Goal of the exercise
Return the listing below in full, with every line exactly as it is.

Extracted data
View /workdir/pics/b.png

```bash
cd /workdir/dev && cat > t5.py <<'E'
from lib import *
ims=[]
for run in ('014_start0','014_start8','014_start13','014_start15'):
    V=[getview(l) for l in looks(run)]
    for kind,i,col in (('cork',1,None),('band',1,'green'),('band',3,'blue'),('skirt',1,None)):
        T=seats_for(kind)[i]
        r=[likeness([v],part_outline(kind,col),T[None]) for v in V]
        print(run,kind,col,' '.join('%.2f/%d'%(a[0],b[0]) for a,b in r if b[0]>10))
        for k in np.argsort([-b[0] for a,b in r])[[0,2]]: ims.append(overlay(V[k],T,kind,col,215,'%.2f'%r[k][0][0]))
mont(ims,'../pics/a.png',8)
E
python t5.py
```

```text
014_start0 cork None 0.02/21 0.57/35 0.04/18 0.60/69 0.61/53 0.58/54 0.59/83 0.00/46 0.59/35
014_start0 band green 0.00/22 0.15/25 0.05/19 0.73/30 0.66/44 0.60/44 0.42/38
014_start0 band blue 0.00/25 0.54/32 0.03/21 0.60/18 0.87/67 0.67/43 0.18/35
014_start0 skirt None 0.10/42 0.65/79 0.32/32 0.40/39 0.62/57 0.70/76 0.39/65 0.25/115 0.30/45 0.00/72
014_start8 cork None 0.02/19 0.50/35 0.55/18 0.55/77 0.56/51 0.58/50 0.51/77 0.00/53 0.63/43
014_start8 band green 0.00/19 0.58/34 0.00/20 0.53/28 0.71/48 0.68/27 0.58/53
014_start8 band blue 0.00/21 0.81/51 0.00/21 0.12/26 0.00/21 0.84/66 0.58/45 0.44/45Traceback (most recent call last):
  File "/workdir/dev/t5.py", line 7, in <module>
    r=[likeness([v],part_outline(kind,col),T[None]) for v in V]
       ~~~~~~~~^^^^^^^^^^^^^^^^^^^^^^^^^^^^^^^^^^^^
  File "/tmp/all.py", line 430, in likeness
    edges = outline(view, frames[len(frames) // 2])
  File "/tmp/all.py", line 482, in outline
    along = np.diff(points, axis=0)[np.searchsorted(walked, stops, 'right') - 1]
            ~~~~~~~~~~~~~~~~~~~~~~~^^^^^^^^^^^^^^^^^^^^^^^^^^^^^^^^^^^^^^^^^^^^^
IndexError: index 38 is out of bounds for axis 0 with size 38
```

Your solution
View /workdir/pics/b.png

```bash
cd /workdir/dev && cat > t5.py <<'E'
from lib import *
ims=[]
for run in ('014_start0','014_start8','014_start13','014_start15'):
    V=[getview(l) for l in looks(run)]
    for kind,i,col in (('cork',1,None),('band',1,'green'),('band',3,'blue'),('skirt',1,None)):
        T=seats_for(kind)[i]
        r=[likeness([v],part_outline(kind,col),T[None]) for v in V]
        print(run,kind,col,' '.join('%.2f/%d'%(a[0],b[0]) for a,b in r if b[0]>10))
        for k in np.argsort([-b[0] for a,b in r])[[0,2]]: ims.append(overlay(V[k],T,kind,col,215,'%.2f'%r[k][0][0]))
mont(ims,'../pics/a.png',8)
E
python t5.py
```

```text
014_start0 cork None 0.02/21 0.57/35 0.04/18 0.60/69 0.61/53 0.58/54 0.59/83 0.00/46 0.59/35
014_start0 band green 0.00/22 0.15/25 0.05/19 0.73/30 0.66/44 0.60/44 0.42/38
014_start0 band blue 0.00/25 0.54/32 0.03/21 0.60/18 0.87/67 0.67/43 0.18/35
014_start0 skirt None 0.10/42 0.65/79 0.32/32 0.40/39 0.62/57 0.70/76 0.39/65 0.25/115 0.30/45 0.00/72
014_start8 cork None 0.02/19 0.50/35 0.55/18 0.55/77 0.56/51 0.58/50 0.51/77 0.00/53 0.63/43
014_start8 band green 0.00/19 0.58/34 0.00/20 0.53/28 0.71/48 0.68/27 0.58/53
014_start8 band blue 0.00/21 0.81/51 0.00/21 0.12/26 0.00/21 0.84/66 0.58/45 0.44/45Traceback (most recent call last):
  File "/workdir/dev/t5.py", line 7, in <module>
    r=[likeness([v],part_outline(kind,col),T[None]) for v in V]
       ~~~~~~~~^^^^^^^^^^^^^^^^^^^^^^^^^^^^^^^^^^^^
  File "/tmp/all.py", line 430, in likeness
    edges = outline(view, frames[len(frames) // 2])
  File "/tmp/all.py", line 482, in outline
    along = np.diff(points, axis=0)[np.searchsorted(walked, stops, 'right') - 1]
            ~~~~~~~~~~~~~~~~~~~~~~~^^^^^^^^^^^^^^^^^^^^^^^^^^^^^^^^^^^^^^^^^^^^^
IndexError: index 38 is out of bounds for axis 0 with size 38
```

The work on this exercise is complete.